Passados seis dias do início do ‘tarifaço’ do presidente estadunidense Donald Trump, que elevou a taxa do imposto sob importações de produtos brasileiros para um total de 50%, ainda gera receios para alguns setores da economia brasileira, principalmente aquelas que baseiam-se em exportações para os EUA.”
Entretanto, o decreto executivo trouxe alívio para algumas cadeias produtivas, ao isentar 694 produtos. Ficaram de fora do tarifaço itens como suco e polpa de laranja, combustíveis, minérios, fertilizantes e aeronaves civis.
Em Mato Grosso do Sul, a indústria de celulose, que responde por 31,9% da exportação brasileira para os EUA (U$ 213 milhões em 2024), não sentirá o impacto. O ferro manufaturado e o aço, que exportaram U$ 124 milhões, também foram isentos, mas já possuíam uma tarifa de 50%, não havendo mudança, na prática.
Aumento de consumo interno
Apesar das isenções, um dos principais produtos sul-mato-grossenses exportados para os EUA sofreu o aumento da tarifa, a carne bovina in natura. Segundo o professor de economia, Eugênio da Silva Pavão, a produção de carne em MS faz parte de um “circuito mundial,” com as empresas brasileiras sendo “players internacionais.” Ele sugere que a “dependência por carne brasileira será importante para uma reavaliação das tarifas na economia norte-americana.”
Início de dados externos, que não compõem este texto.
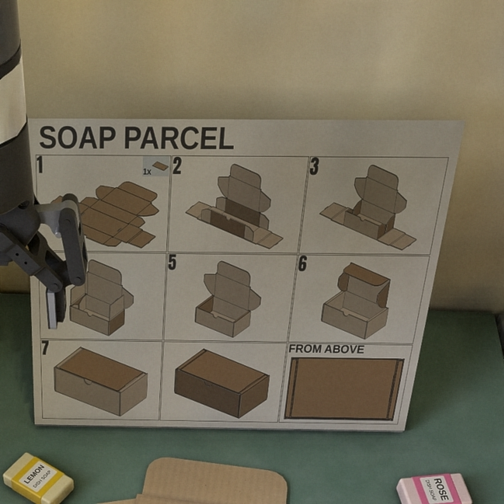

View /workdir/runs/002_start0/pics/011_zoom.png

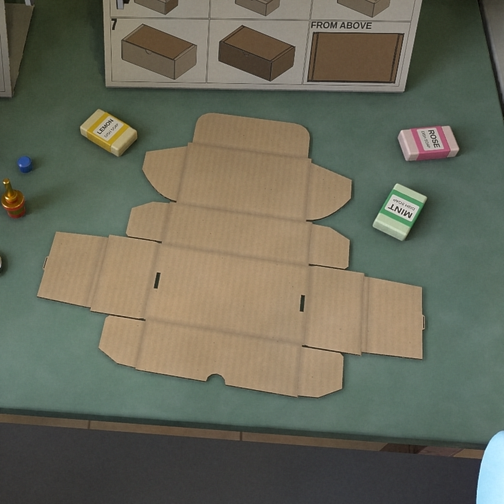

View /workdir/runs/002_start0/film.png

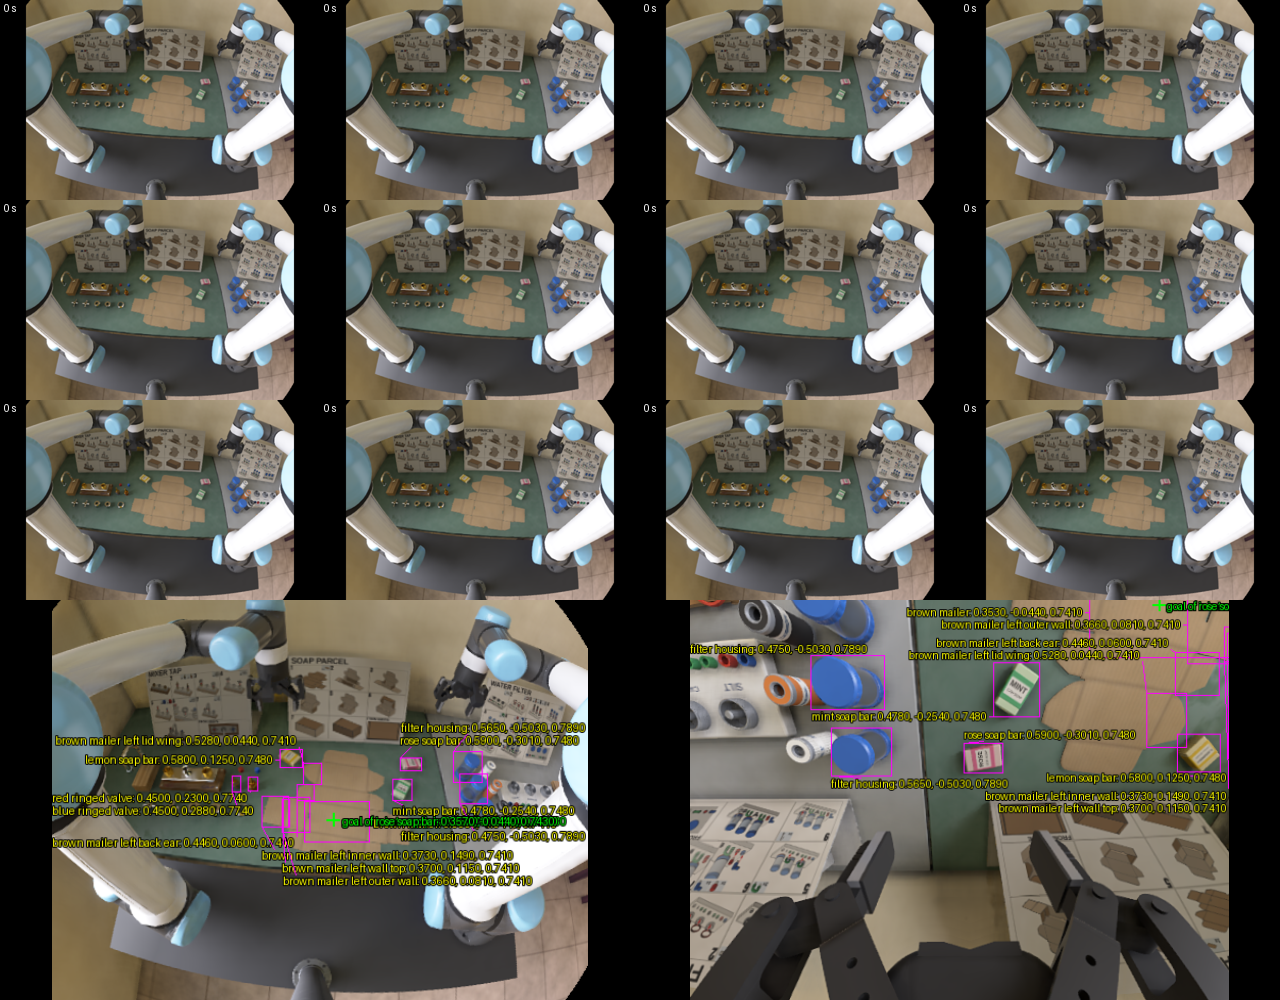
Para o professor, o setor da carne bovina, que já exportou U$ 282 milhões neste ano (42,1% do total anual de MS para os EUA), é o que mais poderá sentir o impacto. Questionado sobre a viabilidade de exportar para os EUA, o professor acredita que a busca por parte das autoridades de MS de novos mercado-alvo dificilmente complementará a queda da demanda dos Estados Unidos. Segundo ele, “isso pode levar a um aumento da oferta no mercado interno e, consequentemente, a uma “queda dos preços” para o consumidor local.
“Inicialmente terá queda dos preços internos (pequena porcentagem), devido ao aumento da oferta interna, posteriormente, se conquistarem novos e maiores mercados, a oferta interna deve reduzir e os preços subirão novamente, até um novo equilíbrio de mercado”, explicou o professor.
Questionada se haveria um cenário de risco para o setor produtivo brasileiro, ele alerta sobre uma preocupação de que setores sejam afetados de forma secundária. “Se [Trump] não conseguir os resultados esperados das tarifas atuais (percentual e número de produtos), corremos o risco de ter novos impactos nos setores ‘poupados’ (minérios, celulose, etc), afetando a economia brasileira, os empregos e até mesmo as plantas industriais, que podem se deslocar para o país do Norte”, disse ainda.
Segundo o professor, há três possíveis cenários para o celeuma atual: a manutenção da instabilidade atual; o acirramento dos ânimos entre Brasil e Estados Unidos, com ampliação da guerra tarifária; ou uma reação internacional, com melhores resultados para o Brasil e outras economias. Ele, no entanto, ressalta que estes cenários levam em conta a “racionalidade econômica, o que não está acontecendo neste início do tarifaço”, concluiu.

Adaptação do mercado
Contudo, o Estado já está há mais de três semanas de suspensão da exportação de carne bovina aos Estados Unidos em decorrência da taxação. Frigoríficos do Estado não registram redução na produção e seguem vendendo para o mercado interno e externo.
A afirmação é do vice-presidente do Sincadems (Sindicato das Indústrias de Frios, Carnes e Derivados de Mato Grosso do Sul), Alberto Sérgio Capucci. Segundo o especialista, não há expectativa de retorno dos compradores norte-americanos diante do tarifaço; entretanto, o mercado segue estável.
A produção deve ter como destino novos mercados ou crescimento de mercados já existentes, como China, Chile e países do Oriente Médio. Dados da Secex (Secretaria de Comércio Exterior) indicam que a China concentra 49% do total embarcado de carne bovina pelo Brasil.
Em caso de a alternativa ser procurar novos mercados, o total deve ser de quase 50 mil toneladas de carne que terão novo destino. Isso porque Mato Grosso do Sul exportou 49,6 mil toneladas do produto para os Estados Unidos, o que totalizou R$ 1,3 bilhão (ou US$ 235 milhões) de carne bovina no período. Os dados estão disponíveis no sistema Agrostat, do Governo Federal.